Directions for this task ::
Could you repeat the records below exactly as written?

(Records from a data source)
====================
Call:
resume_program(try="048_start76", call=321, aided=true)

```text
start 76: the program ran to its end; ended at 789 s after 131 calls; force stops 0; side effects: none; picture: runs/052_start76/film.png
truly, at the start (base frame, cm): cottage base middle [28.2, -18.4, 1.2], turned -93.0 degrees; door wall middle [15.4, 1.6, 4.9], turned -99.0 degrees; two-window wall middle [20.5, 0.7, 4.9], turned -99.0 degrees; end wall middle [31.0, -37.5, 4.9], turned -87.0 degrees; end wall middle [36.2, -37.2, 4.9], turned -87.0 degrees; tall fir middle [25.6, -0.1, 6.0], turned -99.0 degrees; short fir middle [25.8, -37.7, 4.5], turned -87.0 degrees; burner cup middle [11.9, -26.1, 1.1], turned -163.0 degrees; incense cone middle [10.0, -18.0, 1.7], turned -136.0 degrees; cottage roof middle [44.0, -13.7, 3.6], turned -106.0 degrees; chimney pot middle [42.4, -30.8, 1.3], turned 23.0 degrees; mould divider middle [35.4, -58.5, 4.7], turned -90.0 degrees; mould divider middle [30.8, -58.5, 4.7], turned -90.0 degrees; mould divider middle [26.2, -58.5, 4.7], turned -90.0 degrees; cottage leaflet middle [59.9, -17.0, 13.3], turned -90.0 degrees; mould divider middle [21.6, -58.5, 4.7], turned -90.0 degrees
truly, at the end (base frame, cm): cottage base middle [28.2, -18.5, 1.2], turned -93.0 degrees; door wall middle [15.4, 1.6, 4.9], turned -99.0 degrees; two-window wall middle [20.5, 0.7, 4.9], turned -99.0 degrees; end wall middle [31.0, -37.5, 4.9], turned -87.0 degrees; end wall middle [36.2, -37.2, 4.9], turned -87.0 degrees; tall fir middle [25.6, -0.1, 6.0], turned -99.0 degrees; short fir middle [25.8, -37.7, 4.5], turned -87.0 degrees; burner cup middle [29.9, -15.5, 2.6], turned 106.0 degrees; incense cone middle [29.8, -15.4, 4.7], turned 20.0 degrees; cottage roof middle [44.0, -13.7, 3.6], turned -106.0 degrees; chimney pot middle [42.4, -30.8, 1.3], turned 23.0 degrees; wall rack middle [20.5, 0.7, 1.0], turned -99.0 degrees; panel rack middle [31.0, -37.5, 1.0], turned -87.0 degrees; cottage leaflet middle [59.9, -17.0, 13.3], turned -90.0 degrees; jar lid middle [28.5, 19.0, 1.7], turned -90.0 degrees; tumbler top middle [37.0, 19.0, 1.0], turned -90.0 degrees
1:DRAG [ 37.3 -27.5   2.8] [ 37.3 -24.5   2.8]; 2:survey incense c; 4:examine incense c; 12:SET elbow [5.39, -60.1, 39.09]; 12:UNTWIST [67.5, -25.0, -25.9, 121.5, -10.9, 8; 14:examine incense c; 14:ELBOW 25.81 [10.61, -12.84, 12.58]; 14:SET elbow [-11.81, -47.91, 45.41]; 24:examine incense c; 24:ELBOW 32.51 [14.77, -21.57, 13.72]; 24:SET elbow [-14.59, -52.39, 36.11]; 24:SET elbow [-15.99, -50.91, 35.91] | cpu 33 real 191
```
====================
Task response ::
Call:
resume_program(try="048_start76", call=321, aided=true)

```text
start 76: the program ran to its end; ended at 789 s after 131 calls; force stops 0; side effects: none; picture: runs/052_start76/film.png
truly, at the start (base frame, cm): cottage base middle [28.2, -18.4, 1.2], turned -93.0 degrees; door wall middle [15.4, 1.6, 4.9], turned -99.0 degrees; two-window wall middle [20.5, 0.7, 4.9], turned -99.0 degrees; end wall middle [31.0, -37.5, 4.9], turned -87.0 degrees; end wall middle [36.2, -37.2, 4.9], turned -87.0 degrees; tall fir middle [25.6, -0.1, 6.0], turned -99.0 degrees; short fir middle [25.8, -37.7, 4.5], turned -87.0 degrees; burner cup middle [11.9, -26.1, 1.1], turned -163.0 degrees; incense cone middle [10.0, -18.0, 1.7], turned -136.0 degrees; cottage roof middle [44.0, -13.7, 3.6], turned -106.0 degrees; chimney pot middle [42.4, -30.8, 1.3], turned 23.0 degrees; mould divider middle [35.4, -58.5, 4.7], turned -90.0 degrees; mould divider middle [30.8, -58.5, 4.7], turned -90.0 degrees; mould divider middle [26.2, -58.5, 4.7], turned -90.0 degrees; cottage leaflet middle [59.9, -17.0, 13.3], turned -90.0 degrees; mould divider middle [21.6, -58.5, 4.7], turned -90.0 degrees
truly, at the end (base frame, cm): cottage base middle [28.2, -18.5, 1.2], turned -93.0 degrees; door wall middle [15.4, 1.6, 4.9], turned -99.0 degrees; two-window wall middle [20.5, 0.7, 4.9], turned -99.0 degrees; end wall middle [31.0, -37.5, 4.9], turned -87.0 degrees; end wall middle [36.2, -37.2, 4.9], turned -87.0 degrees; tall fir middle [25.6, -0.1, 6.0], turned -99.0 degrees; short fir middle [25.8, -37.7, 4.5], turned -87.0 degrees; burner cup middle [29.9, -15.5, 2.6], turned 106.0 degrees; incense cone middle [29.8, -15.4, 4.7], turned 20.0 degrees; cottage roof middle [44.0, -13.7, 3.6], turned -106.0 degrees; chimney pot middle [42.4, -30.8, 1.3], turned 23.0 degrees; wall rack middle [20.5, 0.7, 1.0], turned -99.0 degrees; panel rack middle [31.0, -37.5, 1.0], turned -87.0 degrees; cottage leaflet middle [59.9, -17.0, 13.3], turned -90.0 degrees; jar lid middle [28.5, 19.0, 1.7], turned -90.0 degrees; tumbler top middle [37.0, 19.0, 1.0], turned -90.0 degrees
1:DRAG [ 37.3 -27.5   2.8] [ 37.3 -24.5   2.8]; 2:survey incense c; 4:examine incense c; 12:SET elbow [5.39, -60.1, 39.09]; 12:UNTWIST [67.5, -25.0, -25.9, 121.5, -10.9, 8; 14:examine incense c; 14:ELBOW 25.81 [10.61, -12.84, 12.58]; 14:SET elbow [-11.81, -47.91, 45.41]; 24:examine incense c; 24:ELBOW 32.51 [14.77, -21.57, 13.72]; 24:SET elbow [-14.59, -52.39, 36.11]; 24:SET elbow [-15.99, -50.91, 35.91] | cpu 33 real 191
```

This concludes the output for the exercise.